В фермерском доме (скоро вы поймете, для чего мне столько подробностей) находилось двое мужчин и, полагаю, две женщины, встретивших нас равнодушно. Мы отправились дальше в пустой мир широкого простора и солнечного света, где то и дело негромко пели одиночные пули. Больше всего мне не нравилось ощущение, что я нахожусь под прицельным огнем — что меня хотят убить. «Зачем они это делают?» — спросил я своего друга. «Потому что принимают нас за треклятых легких кавалеристов. Они, должно быть, прямо под этим склоном». Я взмолился Богу, чтобы эти треклятые легкие кавалеристы отправились куда-нибудь в другое место, вскоре именно так они и поступили, потому что прицельный огонь ослабел и с дальнего фланга появился с новостями соскучившийся до смерти солдат колониальных войск. «Нет; ничего не происходит; никого не видно». Затем снова треск выстрелов и осторожное продвижение к краю долины, где паслись овцы. Некоторые из них начали падать и дрыгать ногами. «Это обе стороны пристреливаются», — сказал мой спутник. «С какого расстояния?» — спросил я. «Не меньше восьмисот ярдов. По нынешним меркам это близкая дистанция. Ближе не подойти. Современные винтовки не дают такой возможности. Побудем здесь, пока где-нибудь чего-то не произойдет». Обе стороны устроили долгий перерыв на обед, нарушаемый время от времени треском выстрелов. Потом разорвался снаряд — с удивительно слабым звуком на таком просторе, однако взметнувший много земли. «Крупп! Четырех или шестифунтовый, с предельного расстояния! — сказал знаток. — Они все еще принимают нас за легких кавалеристов. Теперь начнут палить регулярно». И точно, примерно каждые двадцать минут на нашем склоне взрывался снаряд. Мы ждали, ничего не видя в пустоте и слыша только слабый шум, словно бы от ветра в газовых рожках, то и дело доносившийся с безмятежных холмов.
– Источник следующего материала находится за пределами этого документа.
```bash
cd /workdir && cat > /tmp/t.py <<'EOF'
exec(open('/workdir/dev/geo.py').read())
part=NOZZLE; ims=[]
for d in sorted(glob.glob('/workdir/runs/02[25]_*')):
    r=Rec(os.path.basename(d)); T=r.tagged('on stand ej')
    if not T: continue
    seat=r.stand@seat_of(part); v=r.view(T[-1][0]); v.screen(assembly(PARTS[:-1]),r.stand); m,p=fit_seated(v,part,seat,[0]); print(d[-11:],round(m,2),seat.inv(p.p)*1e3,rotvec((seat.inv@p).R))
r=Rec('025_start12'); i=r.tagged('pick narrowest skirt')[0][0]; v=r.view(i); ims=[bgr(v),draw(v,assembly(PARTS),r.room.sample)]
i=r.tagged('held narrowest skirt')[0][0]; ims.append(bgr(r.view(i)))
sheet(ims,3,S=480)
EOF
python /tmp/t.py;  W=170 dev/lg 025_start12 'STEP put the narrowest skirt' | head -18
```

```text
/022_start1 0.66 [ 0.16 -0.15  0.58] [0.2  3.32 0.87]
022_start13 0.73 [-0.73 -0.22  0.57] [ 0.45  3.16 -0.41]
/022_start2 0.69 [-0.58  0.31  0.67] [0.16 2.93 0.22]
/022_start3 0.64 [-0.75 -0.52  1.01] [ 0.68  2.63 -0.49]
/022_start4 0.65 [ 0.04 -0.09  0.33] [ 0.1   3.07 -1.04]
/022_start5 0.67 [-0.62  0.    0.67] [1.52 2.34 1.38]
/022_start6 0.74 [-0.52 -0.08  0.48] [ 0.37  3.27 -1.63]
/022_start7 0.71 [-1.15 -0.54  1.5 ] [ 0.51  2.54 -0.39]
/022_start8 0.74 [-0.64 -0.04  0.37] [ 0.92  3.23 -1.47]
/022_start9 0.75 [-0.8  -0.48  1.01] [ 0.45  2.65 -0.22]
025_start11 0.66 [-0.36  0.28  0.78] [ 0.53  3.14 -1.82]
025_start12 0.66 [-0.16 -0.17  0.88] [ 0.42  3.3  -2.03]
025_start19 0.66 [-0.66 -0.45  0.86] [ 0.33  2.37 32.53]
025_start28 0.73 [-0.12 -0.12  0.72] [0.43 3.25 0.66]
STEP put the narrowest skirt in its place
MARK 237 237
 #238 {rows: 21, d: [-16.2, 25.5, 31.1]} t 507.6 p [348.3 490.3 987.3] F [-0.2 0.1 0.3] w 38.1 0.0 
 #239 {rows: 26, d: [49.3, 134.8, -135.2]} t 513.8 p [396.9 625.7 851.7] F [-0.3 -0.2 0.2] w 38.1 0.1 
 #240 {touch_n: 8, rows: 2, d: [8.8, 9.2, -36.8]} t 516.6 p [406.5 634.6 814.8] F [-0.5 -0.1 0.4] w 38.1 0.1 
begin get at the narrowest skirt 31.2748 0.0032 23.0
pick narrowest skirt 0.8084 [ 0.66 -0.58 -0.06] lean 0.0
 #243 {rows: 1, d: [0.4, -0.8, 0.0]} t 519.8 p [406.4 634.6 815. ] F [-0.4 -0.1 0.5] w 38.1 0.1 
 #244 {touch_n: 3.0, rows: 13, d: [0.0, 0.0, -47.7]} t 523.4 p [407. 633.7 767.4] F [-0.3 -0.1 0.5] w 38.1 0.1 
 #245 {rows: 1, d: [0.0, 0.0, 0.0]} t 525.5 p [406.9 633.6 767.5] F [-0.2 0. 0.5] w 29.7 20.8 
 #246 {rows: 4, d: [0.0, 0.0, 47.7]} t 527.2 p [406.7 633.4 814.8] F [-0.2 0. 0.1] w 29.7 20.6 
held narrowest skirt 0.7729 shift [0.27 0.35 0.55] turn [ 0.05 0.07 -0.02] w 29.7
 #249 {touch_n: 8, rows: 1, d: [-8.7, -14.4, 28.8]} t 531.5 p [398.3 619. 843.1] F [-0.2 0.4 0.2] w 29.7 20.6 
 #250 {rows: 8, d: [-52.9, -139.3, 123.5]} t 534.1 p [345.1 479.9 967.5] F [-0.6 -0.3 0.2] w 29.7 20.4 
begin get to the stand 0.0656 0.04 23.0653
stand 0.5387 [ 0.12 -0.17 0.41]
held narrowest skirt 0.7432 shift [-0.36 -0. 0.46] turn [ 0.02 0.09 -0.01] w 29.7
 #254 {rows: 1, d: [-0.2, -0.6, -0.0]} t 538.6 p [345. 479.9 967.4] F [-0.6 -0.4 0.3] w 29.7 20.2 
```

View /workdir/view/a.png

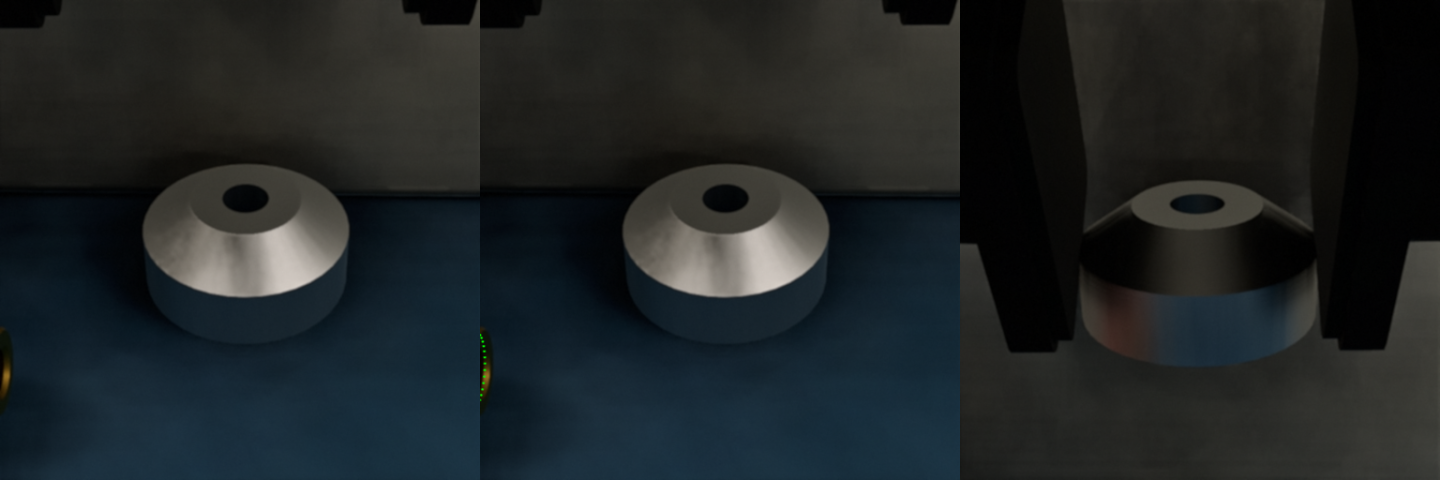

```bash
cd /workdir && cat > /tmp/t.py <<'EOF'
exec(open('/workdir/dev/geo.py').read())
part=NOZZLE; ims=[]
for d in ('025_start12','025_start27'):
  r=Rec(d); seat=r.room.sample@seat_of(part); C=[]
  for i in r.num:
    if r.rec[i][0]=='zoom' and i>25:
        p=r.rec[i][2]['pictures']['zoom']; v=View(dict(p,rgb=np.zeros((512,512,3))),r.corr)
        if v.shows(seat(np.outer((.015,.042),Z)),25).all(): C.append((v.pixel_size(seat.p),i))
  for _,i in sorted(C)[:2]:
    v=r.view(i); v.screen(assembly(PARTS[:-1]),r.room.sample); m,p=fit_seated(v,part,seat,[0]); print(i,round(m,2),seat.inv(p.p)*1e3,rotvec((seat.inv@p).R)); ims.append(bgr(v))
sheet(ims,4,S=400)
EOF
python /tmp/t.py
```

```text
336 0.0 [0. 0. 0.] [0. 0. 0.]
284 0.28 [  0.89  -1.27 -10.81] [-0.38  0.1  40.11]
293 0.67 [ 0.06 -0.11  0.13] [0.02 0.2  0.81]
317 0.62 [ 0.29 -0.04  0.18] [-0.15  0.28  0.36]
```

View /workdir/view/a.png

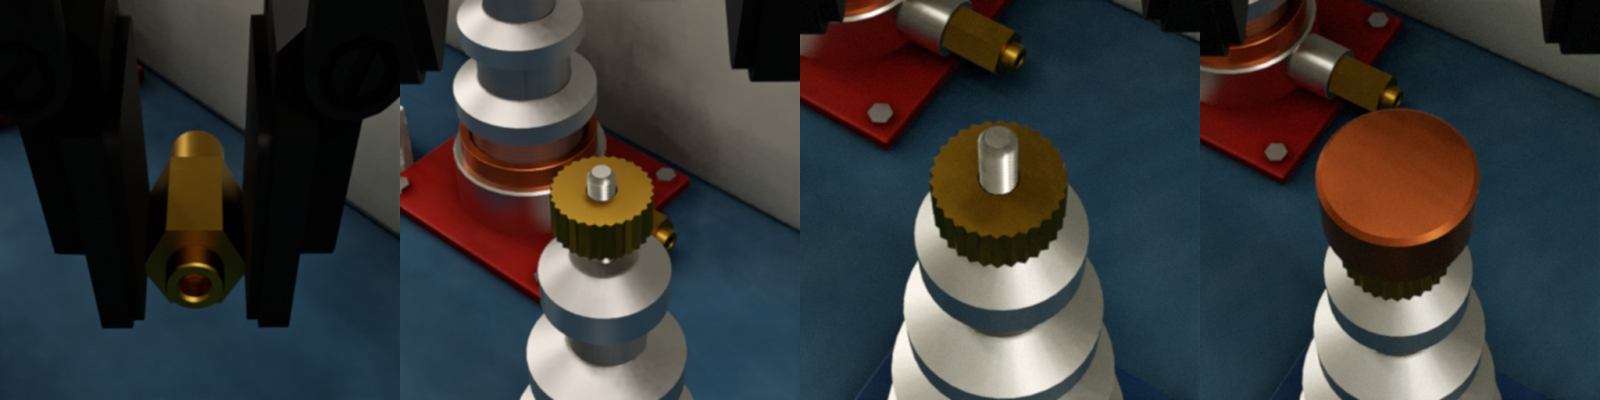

Потом вступила в дело малокалиберная скорострельная артиллерия. Она стреляла отвратительными маленькими фунтовыми снарядами, по десятку в ленте (обычно вмещающей примерно шесть). На мягкую землю они просто шмякались с глухим стуком. На камнях взрывались, издавая вой, похожий на кошачий. «Если это их артиллерия, значит, мы возьмем Преторию»[205] — таков был диагноз моего спутника. Я оглянулся — за мной лежала вся Южная Африка до самого Кейптауна — и расстояние казалось очень большим. У меня было ощущение, что я мог бы преодолеть его за пять минут при нормальных условиях, но — не под прицельными выстрелами в спину. Скорострельные пушки вновь начали стрелять по голым скалам, где снаряды не просто падали, а взрывались. Появилась неторопливо двигавшаяся колонна пригнувшихся к конским гривам всадников и через две минуты скрылась на северной стороне. «Наши скорострельные пушки, — сказал корреспондент. — «Ле Галле», наверно. Теперь осталось недолго.» Все это время бестолковый Крупп отыскивал нас, вместо легких кавалеристов, и еще через несколько часов, пожалуй, мог бы кого-то убить. Потом слева, почти под нами, небольшая рощица заполнилась дымом от нашей шрапнели, наподобие того, как усы заполняются табачным дымом. Это было весьма впечатляюще и длилось добрых двадцать минут. Потом тишина; затем движение пехоты и конницы с нашей стороны вверх по склону, а из сарая, по которому вели огонь наши пушки, их непрерывно обстреливали. Конница буров на гребнях холмов; последний огонь скорострельных пушек справа, последний ряд спокойных всадников уже за пределами ружейного выстрела.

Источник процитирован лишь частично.